We did find however that the VO2 Max decreases with age for both men and women. These next couple of studies show us why it's important to confirm results using different methods and across multiple studies, particularly when you only have a small number of women in each study.
So in this study we asked not how we know there's physiological differences between men and women, how how does that relate to performing firefighter tasks? We were particularly looking at a hose dragging task. And this was done in full bunker gear: the only thing that's not very realistic is that we were inside doing this testing so the hose is not charged.
We looked at a variety of individual factors like age, sex height, weight, etc. We measured their cardiovascular response you measured strength, and we measured how long it took them to do the task. Again, we only had five women and 100 men, but what we did see in this data was that women did the uncharged hose drag faster than the men, but they climbed the stairs slower.
Men were stronger, which was consistent with our previous study. However, we found that women actually had a lower cardiovascular response. Their blood pressure didn't change as much, and their heart rate didn't change as much as the men, during performance of the task.
So next, we wanted to look at how men and women may be doing the task differently. So for this we used a different kind of research where we do virtual modeling. Now we're doing biomechanical modeling and the same pose drag task.
We had six men and six women in this study, and we used a motion capture Connect system where data was fed into biomechanical models. And we actually use three different approaches to analyze that data.
What we found amazing is that when we looked at the biomechanical modeling, the way that the women were doing the task resulted in less compression forces on their spine than the way that the men were doing the task. This is consistent with what women said in the qualitative study where they said they really had to be mindful of their body mechanics.
So in summary; Firewell.ca has a number of strategies: Our idea is that we should always include as many women firefighters as possible in the research. The ways that we do this, are that we partner with women firefighters, we collect their data, and we listen.
We present women´s data in published research, even when the numbers are small - even when we cannot be sure about the conclusions - because we know eventually we'll be able to combine that data. We always do analysis of women separately.

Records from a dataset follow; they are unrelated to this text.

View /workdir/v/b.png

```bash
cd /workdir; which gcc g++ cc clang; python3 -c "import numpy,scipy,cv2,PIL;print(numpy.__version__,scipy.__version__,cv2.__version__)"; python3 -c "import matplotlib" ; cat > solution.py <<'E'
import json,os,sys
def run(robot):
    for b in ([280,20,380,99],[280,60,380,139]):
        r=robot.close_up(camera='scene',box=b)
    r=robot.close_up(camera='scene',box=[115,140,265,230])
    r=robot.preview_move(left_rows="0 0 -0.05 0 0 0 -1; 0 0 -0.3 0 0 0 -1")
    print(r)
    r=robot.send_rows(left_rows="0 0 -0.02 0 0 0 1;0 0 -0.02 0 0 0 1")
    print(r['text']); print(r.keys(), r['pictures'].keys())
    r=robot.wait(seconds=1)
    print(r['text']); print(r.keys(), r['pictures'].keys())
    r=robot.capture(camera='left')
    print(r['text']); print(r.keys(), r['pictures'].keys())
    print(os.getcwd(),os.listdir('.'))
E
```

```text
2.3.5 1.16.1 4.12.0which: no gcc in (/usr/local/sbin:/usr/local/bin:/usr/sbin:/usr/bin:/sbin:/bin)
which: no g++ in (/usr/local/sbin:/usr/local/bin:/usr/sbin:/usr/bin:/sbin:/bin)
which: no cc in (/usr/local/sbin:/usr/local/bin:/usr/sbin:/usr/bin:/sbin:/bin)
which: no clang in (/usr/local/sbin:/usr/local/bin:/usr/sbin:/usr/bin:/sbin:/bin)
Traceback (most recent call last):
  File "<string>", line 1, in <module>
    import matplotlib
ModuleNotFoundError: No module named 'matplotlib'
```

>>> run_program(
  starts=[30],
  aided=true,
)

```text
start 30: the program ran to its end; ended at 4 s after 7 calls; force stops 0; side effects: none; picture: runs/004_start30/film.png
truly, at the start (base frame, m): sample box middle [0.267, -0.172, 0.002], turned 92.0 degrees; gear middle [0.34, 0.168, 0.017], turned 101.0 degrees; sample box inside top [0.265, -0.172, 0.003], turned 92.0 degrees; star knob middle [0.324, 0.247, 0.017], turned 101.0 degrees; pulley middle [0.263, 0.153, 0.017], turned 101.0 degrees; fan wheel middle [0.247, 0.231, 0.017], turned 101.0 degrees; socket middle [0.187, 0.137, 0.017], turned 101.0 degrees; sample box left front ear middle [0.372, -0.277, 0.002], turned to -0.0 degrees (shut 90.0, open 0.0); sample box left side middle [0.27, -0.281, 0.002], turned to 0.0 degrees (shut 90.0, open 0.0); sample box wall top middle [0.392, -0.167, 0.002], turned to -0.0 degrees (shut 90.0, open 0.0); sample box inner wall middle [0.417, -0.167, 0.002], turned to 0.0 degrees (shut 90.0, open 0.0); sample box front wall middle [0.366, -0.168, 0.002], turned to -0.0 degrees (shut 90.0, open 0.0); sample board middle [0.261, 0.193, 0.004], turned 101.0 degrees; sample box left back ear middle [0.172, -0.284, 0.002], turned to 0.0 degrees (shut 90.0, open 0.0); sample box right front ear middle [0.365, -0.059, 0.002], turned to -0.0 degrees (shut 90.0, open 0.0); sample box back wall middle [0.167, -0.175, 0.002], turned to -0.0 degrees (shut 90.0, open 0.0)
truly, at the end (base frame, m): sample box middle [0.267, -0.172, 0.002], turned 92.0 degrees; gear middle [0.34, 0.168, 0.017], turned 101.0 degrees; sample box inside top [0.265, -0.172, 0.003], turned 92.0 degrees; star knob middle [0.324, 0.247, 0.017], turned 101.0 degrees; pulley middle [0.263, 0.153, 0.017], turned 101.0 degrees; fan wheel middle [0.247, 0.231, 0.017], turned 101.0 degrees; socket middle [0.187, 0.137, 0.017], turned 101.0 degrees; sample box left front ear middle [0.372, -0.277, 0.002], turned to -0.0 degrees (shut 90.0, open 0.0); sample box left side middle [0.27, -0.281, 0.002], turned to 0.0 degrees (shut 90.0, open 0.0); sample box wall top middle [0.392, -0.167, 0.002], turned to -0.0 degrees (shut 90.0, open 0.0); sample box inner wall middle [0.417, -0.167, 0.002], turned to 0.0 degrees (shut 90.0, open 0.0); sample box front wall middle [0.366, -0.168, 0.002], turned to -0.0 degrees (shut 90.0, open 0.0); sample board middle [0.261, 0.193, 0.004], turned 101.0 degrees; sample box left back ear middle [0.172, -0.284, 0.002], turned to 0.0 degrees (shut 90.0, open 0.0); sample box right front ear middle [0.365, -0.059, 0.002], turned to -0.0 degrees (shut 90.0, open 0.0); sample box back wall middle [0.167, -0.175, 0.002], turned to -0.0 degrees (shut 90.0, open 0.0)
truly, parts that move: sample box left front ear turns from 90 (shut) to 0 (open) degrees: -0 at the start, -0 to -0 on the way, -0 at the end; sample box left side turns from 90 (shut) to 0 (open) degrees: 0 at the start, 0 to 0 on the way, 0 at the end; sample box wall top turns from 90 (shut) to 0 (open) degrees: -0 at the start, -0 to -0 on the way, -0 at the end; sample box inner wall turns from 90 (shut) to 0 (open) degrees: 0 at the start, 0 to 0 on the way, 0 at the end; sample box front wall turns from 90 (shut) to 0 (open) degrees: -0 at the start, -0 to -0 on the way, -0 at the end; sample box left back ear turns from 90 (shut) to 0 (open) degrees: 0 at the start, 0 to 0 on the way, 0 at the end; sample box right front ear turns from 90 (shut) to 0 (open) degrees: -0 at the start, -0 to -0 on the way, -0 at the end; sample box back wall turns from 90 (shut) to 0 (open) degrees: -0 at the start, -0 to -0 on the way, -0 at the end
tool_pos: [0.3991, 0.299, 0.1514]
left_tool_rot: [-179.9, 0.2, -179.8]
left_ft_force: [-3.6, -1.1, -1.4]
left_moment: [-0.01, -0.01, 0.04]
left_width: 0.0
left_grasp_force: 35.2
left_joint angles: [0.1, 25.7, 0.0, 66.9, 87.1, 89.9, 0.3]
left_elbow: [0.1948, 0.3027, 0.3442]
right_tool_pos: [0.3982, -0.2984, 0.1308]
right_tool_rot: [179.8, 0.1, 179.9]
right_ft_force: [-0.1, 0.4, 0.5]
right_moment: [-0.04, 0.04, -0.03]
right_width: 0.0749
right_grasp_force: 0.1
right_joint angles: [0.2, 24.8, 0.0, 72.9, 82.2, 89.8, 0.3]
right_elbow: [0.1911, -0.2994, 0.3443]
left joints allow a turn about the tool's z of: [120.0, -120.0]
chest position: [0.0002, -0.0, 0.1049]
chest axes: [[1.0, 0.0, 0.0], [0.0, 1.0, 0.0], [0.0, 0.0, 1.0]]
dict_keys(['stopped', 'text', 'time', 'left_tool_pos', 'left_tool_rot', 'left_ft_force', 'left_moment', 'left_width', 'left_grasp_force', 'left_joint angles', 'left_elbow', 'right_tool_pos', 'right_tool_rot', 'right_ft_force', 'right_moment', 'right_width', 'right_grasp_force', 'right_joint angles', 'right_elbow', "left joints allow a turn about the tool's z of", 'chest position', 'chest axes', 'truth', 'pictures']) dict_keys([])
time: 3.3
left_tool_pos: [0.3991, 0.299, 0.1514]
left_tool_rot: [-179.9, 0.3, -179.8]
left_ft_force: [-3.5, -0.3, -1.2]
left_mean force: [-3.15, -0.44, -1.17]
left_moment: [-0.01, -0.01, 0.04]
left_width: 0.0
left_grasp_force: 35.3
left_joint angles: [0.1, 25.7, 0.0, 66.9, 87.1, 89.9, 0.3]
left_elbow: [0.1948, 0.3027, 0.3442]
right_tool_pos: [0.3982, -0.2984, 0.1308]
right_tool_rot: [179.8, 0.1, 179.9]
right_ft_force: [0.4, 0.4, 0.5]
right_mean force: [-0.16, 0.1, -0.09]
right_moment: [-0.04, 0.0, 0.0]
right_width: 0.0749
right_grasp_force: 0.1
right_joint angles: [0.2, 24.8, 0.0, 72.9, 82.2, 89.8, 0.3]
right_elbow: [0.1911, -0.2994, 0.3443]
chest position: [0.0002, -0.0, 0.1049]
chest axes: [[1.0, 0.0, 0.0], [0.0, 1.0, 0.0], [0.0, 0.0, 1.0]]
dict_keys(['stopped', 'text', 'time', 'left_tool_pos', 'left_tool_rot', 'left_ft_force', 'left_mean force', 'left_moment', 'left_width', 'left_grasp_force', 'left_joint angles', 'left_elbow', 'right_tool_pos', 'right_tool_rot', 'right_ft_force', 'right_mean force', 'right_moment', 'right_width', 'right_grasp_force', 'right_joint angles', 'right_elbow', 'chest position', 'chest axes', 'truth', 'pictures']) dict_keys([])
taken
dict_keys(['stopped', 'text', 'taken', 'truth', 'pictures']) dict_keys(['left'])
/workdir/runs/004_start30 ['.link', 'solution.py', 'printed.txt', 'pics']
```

And it's important to know that we report when men and women are the same, and when they are different. Sometimes researchers are too excited about differences, but it's very important to acknowledge when men and women are the same and respond the same as just as much as it is to know when they are different.
We also think it's very important not to just study weaknesses and negative predictors, but also study strengths and positive predictors. I think we can acknowledge that there might be differences in the way that men and women firefighters would approach a task or duty, but sometimes there are strengths and weaknesses in the ways that that each of these would be performed.
Finally, it's also important to always acknowledge that when you're looking at a group, it never means that the results refer to an individual. There are variations between individual people that are sometimes bigger than the variations between groups.